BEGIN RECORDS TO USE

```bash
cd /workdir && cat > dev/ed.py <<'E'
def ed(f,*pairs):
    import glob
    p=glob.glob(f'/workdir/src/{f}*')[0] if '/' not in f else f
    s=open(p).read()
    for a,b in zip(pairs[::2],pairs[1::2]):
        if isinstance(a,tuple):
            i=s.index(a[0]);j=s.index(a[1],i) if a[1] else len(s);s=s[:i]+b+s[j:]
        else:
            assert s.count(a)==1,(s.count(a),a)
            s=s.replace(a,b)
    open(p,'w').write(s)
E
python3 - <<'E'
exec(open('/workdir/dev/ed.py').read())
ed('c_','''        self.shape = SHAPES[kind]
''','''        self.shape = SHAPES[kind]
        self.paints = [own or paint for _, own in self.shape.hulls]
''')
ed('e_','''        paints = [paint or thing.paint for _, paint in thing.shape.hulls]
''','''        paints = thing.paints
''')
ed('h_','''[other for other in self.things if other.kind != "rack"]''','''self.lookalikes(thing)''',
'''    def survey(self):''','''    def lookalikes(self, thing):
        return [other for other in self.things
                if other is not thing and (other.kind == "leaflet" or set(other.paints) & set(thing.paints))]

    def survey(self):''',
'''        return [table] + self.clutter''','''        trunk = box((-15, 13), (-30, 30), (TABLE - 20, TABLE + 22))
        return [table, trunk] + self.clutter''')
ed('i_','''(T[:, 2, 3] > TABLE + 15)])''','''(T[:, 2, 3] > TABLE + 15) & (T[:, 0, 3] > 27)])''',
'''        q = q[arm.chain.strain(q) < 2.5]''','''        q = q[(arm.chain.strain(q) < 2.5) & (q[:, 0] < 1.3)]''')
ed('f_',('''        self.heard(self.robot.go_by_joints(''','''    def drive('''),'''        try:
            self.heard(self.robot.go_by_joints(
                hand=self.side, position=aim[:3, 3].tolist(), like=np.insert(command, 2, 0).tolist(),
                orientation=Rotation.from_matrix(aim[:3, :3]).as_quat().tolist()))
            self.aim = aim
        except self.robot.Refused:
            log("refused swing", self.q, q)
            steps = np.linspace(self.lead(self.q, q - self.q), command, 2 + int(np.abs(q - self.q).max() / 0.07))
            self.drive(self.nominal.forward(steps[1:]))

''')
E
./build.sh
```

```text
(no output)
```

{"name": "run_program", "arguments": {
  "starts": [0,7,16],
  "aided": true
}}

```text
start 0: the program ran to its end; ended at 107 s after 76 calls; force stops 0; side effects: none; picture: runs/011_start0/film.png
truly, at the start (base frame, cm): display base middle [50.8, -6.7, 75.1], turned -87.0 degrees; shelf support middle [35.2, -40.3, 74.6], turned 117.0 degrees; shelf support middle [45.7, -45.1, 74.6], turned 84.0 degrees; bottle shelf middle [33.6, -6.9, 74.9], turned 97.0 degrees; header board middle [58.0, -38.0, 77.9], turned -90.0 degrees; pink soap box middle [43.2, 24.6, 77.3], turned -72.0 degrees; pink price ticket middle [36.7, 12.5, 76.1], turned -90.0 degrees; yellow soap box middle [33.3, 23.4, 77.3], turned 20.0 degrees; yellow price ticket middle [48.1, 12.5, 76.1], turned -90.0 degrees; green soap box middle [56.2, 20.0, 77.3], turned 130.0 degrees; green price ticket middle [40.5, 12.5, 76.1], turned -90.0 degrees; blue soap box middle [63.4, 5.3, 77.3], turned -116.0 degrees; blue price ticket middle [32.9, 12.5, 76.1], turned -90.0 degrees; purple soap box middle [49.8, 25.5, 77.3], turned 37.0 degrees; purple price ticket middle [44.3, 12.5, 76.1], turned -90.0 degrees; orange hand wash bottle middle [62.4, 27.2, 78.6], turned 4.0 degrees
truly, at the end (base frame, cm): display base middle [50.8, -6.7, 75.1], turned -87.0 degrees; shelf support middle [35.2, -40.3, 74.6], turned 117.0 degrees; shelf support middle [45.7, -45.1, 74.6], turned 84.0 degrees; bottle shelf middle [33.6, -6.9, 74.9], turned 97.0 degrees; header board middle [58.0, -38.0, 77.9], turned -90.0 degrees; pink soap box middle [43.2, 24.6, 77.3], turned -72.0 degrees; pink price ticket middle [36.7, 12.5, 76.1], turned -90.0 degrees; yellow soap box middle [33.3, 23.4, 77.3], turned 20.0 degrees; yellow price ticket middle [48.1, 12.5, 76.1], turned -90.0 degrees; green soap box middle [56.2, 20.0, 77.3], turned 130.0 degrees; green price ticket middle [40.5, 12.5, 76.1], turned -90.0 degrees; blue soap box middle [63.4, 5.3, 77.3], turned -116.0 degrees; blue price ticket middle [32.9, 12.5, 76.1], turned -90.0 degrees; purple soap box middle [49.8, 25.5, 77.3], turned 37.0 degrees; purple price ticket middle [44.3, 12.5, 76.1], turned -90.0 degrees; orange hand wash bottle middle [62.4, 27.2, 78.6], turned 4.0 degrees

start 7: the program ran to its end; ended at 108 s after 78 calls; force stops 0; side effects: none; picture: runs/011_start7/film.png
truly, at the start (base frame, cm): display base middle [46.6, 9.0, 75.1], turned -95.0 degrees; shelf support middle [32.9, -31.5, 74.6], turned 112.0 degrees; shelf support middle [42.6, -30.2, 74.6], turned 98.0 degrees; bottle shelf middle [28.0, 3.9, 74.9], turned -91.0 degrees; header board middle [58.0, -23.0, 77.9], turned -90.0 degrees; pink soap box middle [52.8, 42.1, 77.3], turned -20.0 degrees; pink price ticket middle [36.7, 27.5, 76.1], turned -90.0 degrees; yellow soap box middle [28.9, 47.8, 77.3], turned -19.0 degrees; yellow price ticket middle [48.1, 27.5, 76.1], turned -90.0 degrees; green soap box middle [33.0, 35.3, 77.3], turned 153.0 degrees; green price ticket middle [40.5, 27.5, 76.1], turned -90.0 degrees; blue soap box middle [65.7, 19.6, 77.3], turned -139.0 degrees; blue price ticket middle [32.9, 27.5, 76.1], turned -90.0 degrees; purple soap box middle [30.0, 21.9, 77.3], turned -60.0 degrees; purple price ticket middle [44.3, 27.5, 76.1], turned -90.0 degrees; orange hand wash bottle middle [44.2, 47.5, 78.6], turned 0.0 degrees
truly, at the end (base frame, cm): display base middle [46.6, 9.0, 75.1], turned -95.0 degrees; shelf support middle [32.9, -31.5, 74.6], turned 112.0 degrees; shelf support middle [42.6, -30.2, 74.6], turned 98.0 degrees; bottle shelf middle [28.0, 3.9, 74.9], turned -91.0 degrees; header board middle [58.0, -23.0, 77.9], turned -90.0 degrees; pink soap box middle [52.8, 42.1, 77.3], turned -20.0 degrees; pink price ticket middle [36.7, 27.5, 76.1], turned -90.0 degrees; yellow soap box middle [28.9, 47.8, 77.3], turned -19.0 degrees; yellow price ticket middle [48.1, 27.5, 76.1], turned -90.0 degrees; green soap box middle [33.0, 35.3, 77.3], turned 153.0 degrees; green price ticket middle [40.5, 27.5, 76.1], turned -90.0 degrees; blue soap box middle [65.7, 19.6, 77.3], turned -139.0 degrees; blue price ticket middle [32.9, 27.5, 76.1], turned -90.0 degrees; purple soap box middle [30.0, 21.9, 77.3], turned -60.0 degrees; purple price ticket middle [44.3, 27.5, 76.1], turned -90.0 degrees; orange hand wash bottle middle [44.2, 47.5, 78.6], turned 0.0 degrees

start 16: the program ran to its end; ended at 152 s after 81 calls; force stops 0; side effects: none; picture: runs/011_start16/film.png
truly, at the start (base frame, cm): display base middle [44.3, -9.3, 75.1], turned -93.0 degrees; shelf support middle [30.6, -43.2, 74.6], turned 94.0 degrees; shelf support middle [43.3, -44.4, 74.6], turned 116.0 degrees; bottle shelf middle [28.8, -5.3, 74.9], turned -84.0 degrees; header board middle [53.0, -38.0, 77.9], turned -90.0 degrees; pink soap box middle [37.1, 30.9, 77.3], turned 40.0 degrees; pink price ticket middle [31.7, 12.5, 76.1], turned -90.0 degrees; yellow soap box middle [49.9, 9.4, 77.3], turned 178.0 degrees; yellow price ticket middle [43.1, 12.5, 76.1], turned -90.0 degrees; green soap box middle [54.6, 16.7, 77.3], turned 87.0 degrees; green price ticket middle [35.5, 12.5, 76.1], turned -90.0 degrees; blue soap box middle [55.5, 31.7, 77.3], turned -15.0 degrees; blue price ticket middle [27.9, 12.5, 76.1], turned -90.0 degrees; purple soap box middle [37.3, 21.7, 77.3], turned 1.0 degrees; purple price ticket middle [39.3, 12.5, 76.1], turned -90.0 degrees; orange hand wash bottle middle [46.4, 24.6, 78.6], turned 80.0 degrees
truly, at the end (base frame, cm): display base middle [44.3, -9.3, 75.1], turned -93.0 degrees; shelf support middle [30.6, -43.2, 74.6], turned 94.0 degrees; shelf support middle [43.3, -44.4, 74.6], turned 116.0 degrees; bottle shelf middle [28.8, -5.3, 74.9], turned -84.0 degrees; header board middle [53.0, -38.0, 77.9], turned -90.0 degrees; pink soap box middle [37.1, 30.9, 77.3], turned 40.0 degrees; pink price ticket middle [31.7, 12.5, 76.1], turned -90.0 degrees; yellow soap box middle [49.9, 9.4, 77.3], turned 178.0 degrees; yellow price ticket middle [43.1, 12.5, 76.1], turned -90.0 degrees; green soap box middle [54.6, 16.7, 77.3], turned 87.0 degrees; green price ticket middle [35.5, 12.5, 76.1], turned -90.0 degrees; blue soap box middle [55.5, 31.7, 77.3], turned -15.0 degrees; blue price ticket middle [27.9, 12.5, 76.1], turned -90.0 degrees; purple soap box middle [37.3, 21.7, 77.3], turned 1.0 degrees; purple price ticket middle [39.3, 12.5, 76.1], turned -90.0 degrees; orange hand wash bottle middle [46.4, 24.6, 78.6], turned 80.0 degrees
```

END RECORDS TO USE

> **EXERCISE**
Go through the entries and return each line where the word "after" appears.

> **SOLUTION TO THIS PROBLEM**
start 0: the program ran to its end; ended at 107 s after 76 calls; force stops 0; side effects: none; picture: runs/011_start0/film.png
start 7: the program ran to its end; ended at 108 s after 78 calls; force stops 0; side effects: none; picture: runs/011_start7/film.png
start 16: the program ran to its end; ended at 152 s after 81 calls; force stops 0; side effects: none; picture: runs/011_start16/film.png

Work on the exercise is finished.